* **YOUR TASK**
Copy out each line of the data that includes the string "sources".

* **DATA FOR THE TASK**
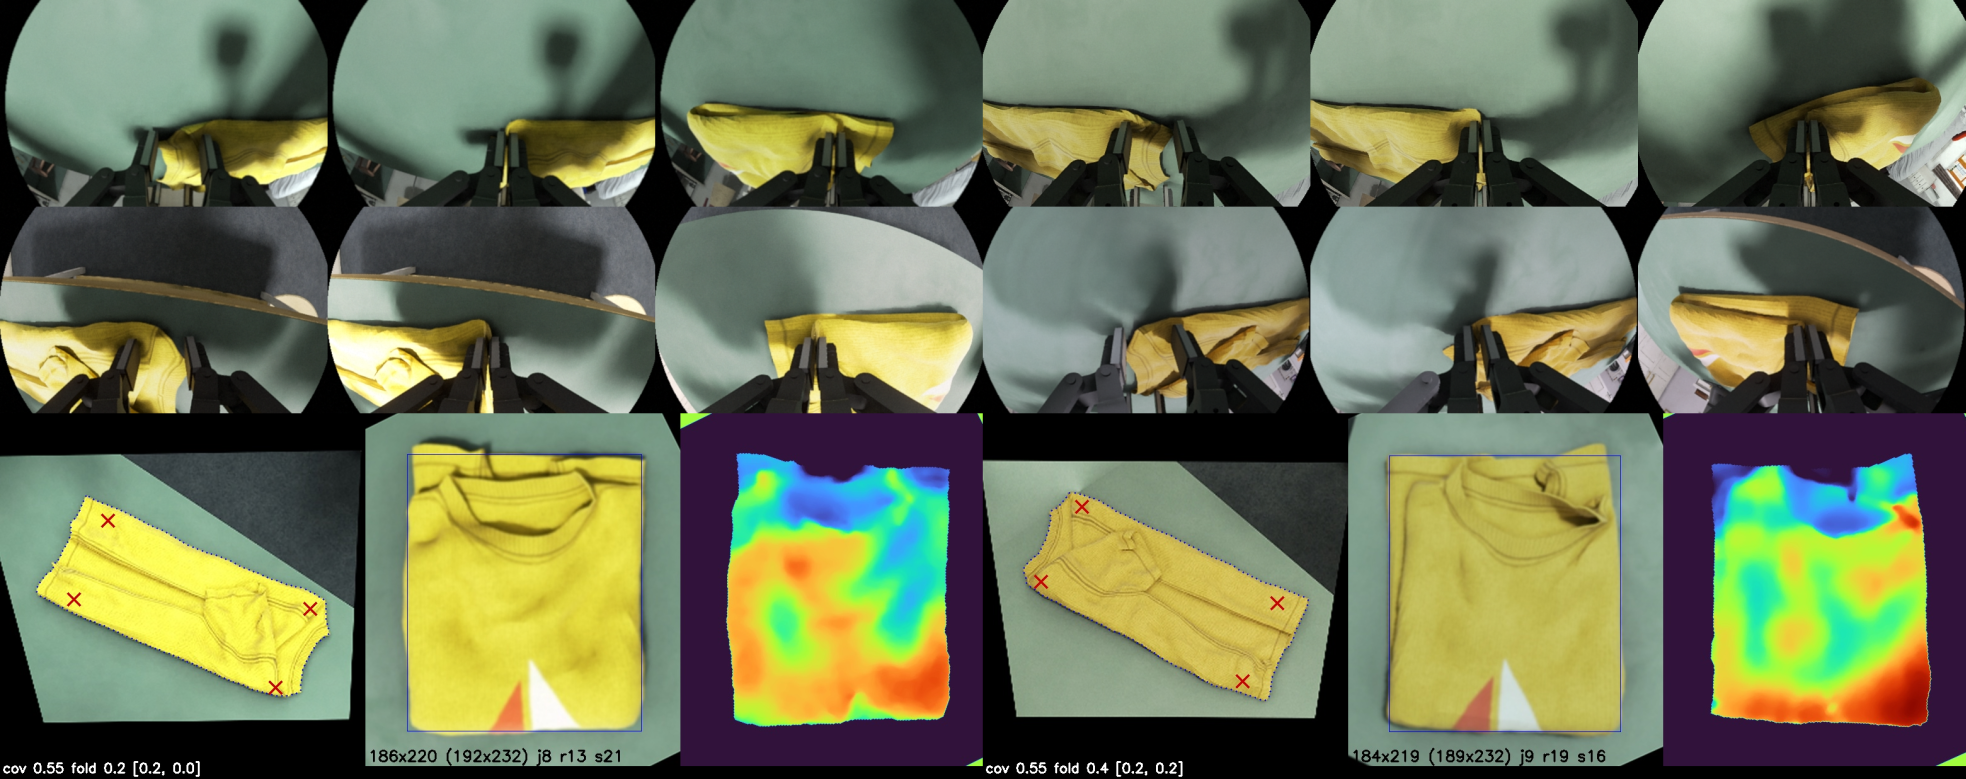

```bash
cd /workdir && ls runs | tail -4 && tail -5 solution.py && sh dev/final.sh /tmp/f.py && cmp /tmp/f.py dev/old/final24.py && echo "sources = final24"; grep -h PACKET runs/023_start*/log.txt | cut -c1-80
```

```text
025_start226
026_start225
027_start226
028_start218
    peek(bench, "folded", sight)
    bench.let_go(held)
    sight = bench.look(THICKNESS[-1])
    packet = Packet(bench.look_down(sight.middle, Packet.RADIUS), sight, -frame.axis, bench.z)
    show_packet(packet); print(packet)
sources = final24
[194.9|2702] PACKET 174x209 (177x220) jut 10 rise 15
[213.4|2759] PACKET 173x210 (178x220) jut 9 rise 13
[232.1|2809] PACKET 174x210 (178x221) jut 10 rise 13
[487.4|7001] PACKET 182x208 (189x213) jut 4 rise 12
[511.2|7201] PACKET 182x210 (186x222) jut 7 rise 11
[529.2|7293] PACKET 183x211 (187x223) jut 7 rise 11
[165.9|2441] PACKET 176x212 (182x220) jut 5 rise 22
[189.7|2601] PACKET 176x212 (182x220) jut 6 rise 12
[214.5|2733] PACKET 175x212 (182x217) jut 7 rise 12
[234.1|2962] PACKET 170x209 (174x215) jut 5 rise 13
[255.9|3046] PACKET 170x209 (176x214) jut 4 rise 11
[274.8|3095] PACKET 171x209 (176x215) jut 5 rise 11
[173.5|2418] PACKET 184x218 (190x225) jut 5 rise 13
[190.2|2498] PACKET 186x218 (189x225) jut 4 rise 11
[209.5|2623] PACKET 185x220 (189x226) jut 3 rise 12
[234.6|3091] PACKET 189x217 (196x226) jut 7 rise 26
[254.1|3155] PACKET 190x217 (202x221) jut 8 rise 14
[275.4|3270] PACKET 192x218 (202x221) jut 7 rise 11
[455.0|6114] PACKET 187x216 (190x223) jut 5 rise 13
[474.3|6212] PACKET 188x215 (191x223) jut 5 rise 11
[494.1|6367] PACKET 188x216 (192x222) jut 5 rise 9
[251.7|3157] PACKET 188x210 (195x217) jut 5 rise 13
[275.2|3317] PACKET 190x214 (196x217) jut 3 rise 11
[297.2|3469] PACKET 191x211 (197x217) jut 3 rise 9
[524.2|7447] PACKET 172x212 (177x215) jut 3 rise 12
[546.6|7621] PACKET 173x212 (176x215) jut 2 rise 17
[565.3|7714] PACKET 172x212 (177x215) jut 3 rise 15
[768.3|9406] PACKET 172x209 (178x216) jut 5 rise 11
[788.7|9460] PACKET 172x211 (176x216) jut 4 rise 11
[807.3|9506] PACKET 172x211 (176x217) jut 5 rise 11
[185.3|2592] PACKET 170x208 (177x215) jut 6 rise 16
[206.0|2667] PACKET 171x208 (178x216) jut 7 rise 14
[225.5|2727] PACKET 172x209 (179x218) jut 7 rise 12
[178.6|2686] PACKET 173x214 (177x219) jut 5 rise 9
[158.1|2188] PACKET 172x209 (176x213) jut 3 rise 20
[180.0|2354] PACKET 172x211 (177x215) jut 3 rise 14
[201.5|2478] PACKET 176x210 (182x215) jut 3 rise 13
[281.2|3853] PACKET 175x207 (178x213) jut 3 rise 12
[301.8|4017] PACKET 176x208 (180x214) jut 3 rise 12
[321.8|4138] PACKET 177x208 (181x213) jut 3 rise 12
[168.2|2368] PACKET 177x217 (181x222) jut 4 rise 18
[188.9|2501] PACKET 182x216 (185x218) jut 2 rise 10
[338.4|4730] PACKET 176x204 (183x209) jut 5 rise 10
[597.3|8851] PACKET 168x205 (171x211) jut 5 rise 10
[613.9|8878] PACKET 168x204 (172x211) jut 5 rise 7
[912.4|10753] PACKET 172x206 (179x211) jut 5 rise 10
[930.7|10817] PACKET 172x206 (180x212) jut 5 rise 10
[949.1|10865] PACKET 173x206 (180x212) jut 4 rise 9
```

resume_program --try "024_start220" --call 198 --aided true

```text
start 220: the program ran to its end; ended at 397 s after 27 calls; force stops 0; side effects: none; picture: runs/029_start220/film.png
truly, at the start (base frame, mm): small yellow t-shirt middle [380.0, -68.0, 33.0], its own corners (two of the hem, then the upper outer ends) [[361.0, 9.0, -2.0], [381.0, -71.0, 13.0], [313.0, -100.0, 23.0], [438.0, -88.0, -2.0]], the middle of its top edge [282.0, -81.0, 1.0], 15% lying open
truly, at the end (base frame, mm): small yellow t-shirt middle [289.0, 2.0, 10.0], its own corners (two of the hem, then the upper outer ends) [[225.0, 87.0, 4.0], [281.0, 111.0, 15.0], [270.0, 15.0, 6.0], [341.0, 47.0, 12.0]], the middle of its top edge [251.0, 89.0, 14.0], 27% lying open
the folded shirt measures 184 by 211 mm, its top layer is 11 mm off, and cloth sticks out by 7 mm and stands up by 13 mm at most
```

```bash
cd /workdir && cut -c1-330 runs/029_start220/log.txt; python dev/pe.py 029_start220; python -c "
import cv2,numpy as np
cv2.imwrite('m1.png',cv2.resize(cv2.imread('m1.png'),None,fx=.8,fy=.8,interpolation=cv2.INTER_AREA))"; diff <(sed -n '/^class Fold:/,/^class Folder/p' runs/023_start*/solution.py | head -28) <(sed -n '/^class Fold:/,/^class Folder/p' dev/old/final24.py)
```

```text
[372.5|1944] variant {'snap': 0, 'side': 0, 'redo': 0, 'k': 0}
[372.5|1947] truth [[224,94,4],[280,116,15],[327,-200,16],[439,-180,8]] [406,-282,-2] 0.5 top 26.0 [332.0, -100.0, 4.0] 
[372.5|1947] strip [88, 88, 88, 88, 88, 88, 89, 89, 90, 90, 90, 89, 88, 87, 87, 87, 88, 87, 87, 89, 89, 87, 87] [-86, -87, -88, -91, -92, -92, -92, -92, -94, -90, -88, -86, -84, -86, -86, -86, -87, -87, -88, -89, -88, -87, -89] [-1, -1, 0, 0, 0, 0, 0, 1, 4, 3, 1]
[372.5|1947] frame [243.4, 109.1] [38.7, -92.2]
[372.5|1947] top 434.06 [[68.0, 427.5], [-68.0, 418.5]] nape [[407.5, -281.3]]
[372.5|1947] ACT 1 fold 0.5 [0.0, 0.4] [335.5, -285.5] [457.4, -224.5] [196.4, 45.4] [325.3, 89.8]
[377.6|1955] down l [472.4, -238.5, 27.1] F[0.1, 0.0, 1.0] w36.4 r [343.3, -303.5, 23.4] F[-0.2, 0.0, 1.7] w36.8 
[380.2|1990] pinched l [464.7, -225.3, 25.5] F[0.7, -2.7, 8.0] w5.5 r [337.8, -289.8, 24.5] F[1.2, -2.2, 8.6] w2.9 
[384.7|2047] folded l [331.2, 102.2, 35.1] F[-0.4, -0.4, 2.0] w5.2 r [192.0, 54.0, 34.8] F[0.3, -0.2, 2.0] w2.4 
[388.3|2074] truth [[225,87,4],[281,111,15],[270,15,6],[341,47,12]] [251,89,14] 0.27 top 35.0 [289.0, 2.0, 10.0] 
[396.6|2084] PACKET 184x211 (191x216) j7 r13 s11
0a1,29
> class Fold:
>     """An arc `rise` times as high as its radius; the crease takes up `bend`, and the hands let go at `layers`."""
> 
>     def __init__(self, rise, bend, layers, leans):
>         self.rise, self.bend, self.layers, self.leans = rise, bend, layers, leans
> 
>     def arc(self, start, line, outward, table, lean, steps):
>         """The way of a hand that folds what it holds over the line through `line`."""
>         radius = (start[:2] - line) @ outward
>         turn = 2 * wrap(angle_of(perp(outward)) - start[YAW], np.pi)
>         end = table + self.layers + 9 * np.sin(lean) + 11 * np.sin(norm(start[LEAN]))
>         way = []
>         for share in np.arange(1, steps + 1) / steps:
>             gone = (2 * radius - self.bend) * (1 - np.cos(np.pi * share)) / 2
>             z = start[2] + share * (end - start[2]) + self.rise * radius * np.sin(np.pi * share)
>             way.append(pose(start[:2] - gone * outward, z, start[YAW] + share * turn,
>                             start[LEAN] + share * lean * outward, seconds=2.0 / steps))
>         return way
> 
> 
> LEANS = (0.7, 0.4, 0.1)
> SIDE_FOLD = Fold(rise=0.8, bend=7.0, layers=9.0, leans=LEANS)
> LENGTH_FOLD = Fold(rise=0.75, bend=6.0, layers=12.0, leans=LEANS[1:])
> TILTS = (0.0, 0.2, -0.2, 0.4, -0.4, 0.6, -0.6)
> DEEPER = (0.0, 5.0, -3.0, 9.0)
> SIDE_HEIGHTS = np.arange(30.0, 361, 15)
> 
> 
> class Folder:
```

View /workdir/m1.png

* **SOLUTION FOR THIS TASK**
cd /workdir && ls runs | tail -4 && tail -5 solution.py && sh dev/final.sh /tmp/f.py && cmp /tmp/f.py dev/old/final24.py && echo "sources = final24"; grep -h PACKET runs/023_start*/log.txt | cut -c1-80
sources = final24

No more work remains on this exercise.